I don't really want to use this blog to talk about specific events, people or places (I have another blog which documented my initial reactions to the great and overwhelming US of A!) but rather to log more general thoughts about life, which of course are in some way shaped by specific experiences. Sometimes I feel as though the perspectives I gain from certain experiences would be beneficial to me (and who knows, maybe someone else) if maintained at other points in life, but I worry that they're only fleeting and easily forgotten, so hopefully this blog can serve as a reminder to myself, just like sniffing the delightful scent of silage or hearing Maroon 5 tunes can instantly transport me back to crawling around Cornwall or dancing around my dorm at school.

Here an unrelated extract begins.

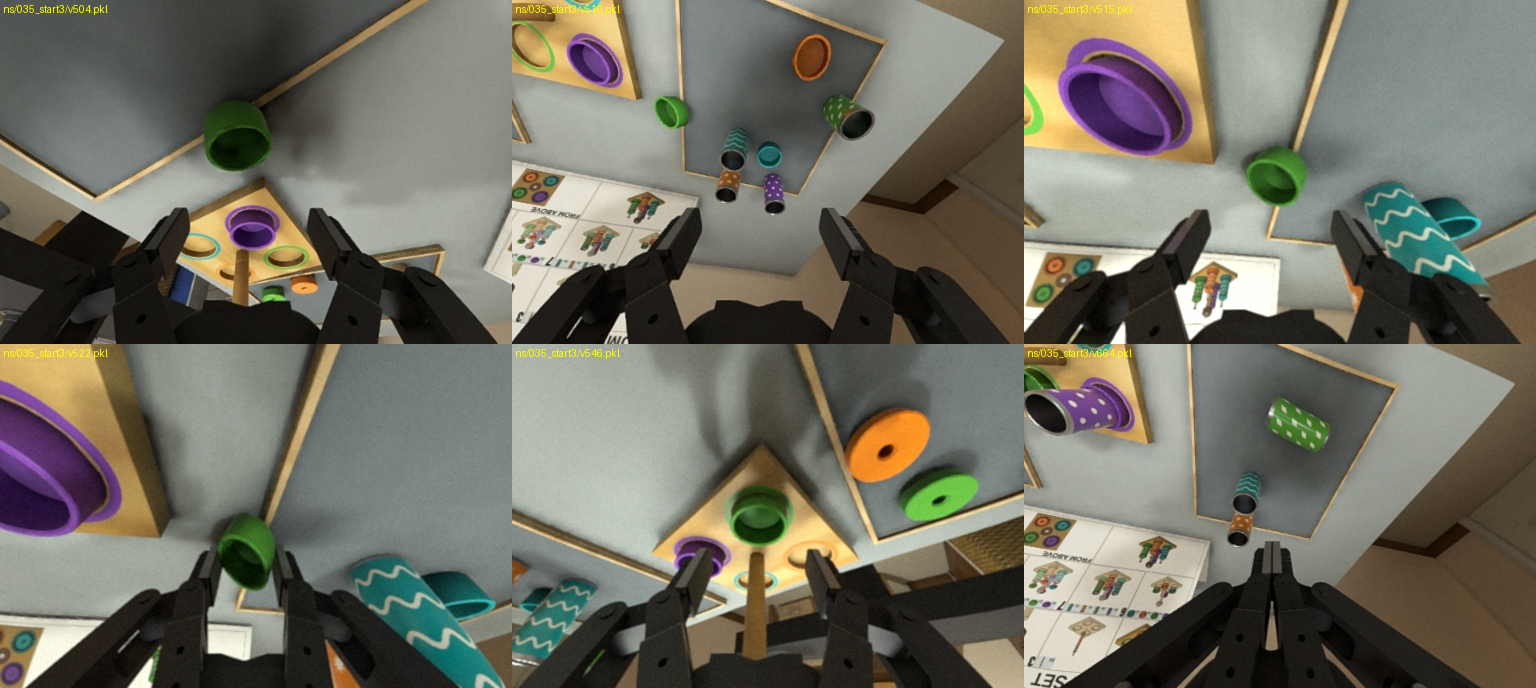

Now I should explain the seemingly bizarre blog title... When I was ten I saw a book on my then 17-year-old brother's shelf called Sophie's World by Jostein Gaarder. At that time I thought 'cool, a book with my name in the title, I have to read it'. I had no idea what it was about, no idea at first that it was in fact 'a novel about the history of philosophy', and no idea that, even though 11 years later I still haven't finished it (simply because I'm the world's slowest reader - I've started it about four times and have now bought the audiobook in my determination to get to the end), it would have a profound effect on my life. Without going into too much detail, it reassured me that other people (probably every single person at some stage) thought and wondered in the same way I did, and set in motion my excitement for philosophy.


The one part of the book that suddenly clicked with me and has remained with me ever since is in chapter two, where Albert Knox tells Sophie that most humans are buried deep inside the fur of a (presumably elephantine) white rabbit, a rabbit which has just been pulled out of a hat by a magician. Philosophers are those humans who feel the urge and dare to climb to the top of the rabbit's hairs to stare into the magician's eyes and attempt to understand the workings of the 'trick'. Since reading that I've always tried to maintain perspective and to question life as if atop the hairs aboard the great rabbit of life(!)... I actually wrote my reactions to this part of the book in a purple notebook when I was 13; maybe I'll track it down and post it up here sometime - could be angsty and entertaining.

Incidentally, my blog profile just revealed to me that my zodiac year is the rabbit. It also just struck me that the title of this blog could easily and alternatively be taken as a reference to my 'rabbiting' on... I think it's time to get onto thought no. 1 of the first decade of the rest of our lives.